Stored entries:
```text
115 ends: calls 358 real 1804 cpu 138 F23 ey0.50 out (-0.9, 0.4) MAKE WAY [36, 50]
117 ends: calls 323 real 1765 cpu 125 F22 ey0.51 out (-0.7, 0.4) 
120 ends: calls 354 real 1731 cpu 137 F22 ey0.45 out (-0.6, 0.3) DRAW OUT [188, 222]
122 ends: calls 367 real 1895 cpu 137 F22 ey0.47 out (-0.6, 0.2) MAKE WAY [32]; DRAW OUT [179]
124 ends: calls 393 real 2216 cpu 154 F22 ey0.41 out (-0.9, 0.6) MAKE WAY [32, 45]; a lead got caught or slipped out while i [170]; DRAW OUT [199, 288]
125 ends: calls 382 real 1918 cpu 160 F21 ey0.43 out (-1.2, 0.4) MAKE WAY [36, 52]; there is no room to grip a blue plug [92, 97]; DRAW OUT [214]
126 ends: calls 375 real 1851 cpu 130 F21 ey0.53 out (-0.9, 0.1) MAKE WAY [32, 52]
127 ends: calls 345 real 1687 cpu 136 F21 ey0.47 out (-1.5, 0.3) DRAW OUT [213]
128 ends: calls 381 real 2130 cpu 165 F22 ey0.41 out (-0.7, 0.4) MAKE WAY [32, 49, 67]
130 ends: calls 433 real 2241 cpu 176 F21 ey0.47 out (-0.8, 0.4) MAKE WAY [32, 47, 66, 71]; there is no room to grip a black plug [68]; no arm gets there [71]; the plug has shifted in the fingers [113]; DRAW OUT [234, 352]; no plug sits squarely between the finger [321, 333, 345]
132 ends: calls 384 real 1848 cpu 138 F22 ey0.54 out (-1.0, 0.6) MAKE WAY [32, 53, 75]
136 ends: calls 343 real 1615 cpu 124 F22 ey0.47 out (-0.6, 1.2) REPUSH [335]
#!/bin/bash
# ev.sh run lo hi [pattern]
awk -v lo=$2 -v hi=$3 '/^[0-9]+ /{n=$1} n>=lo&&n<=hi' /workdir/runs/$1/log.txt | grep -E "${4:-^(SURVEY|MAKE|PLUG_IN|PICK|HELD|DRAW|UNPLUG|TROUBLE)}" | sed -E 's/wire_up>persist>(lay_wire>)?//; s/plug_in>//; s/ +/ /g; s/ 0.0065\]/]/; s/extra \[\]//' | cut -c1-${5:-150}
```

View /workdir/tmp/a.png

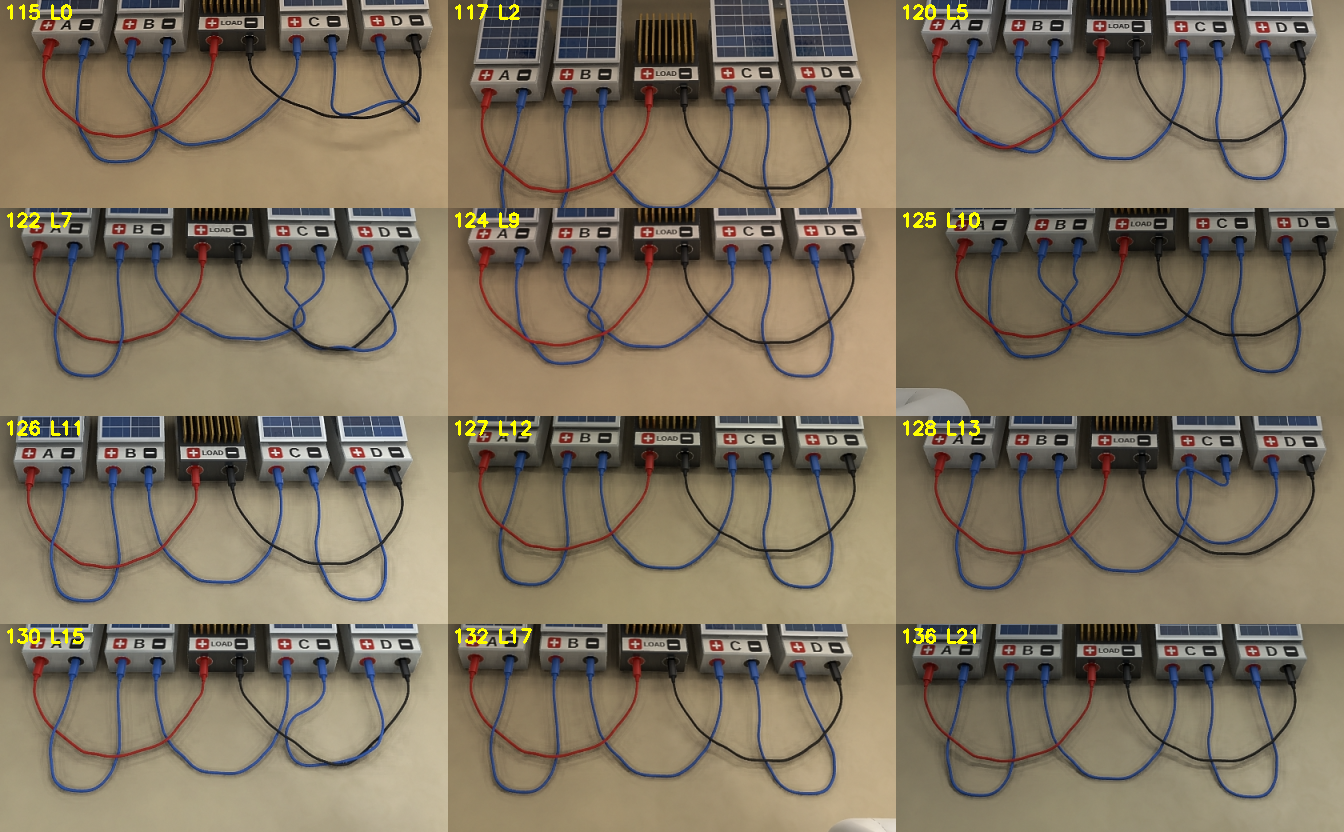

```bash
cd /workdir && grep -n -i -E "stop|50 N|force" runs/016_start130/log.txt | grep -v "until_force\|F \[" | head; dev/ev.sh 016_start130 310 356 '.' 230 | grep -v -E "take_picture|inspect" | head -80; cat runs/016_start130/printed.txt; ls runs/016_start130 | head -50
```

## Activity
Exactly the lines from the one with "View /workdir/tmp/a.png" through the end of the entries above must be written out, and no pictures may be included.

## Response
View /workdir/tmp/a.png


```bash
cd /workdir && grep -n -i -E "stop|50 N|force" runs/016_start130/log.txt | grep -v "until_force\|F \[" | head; dev/ev.sh 016_start130 310 356 '.' 230 | grep -v -E "take_picture|inspect" | head -80; cat runs/016_start130/printed.txt; ls runs/016_start130 | head -50
```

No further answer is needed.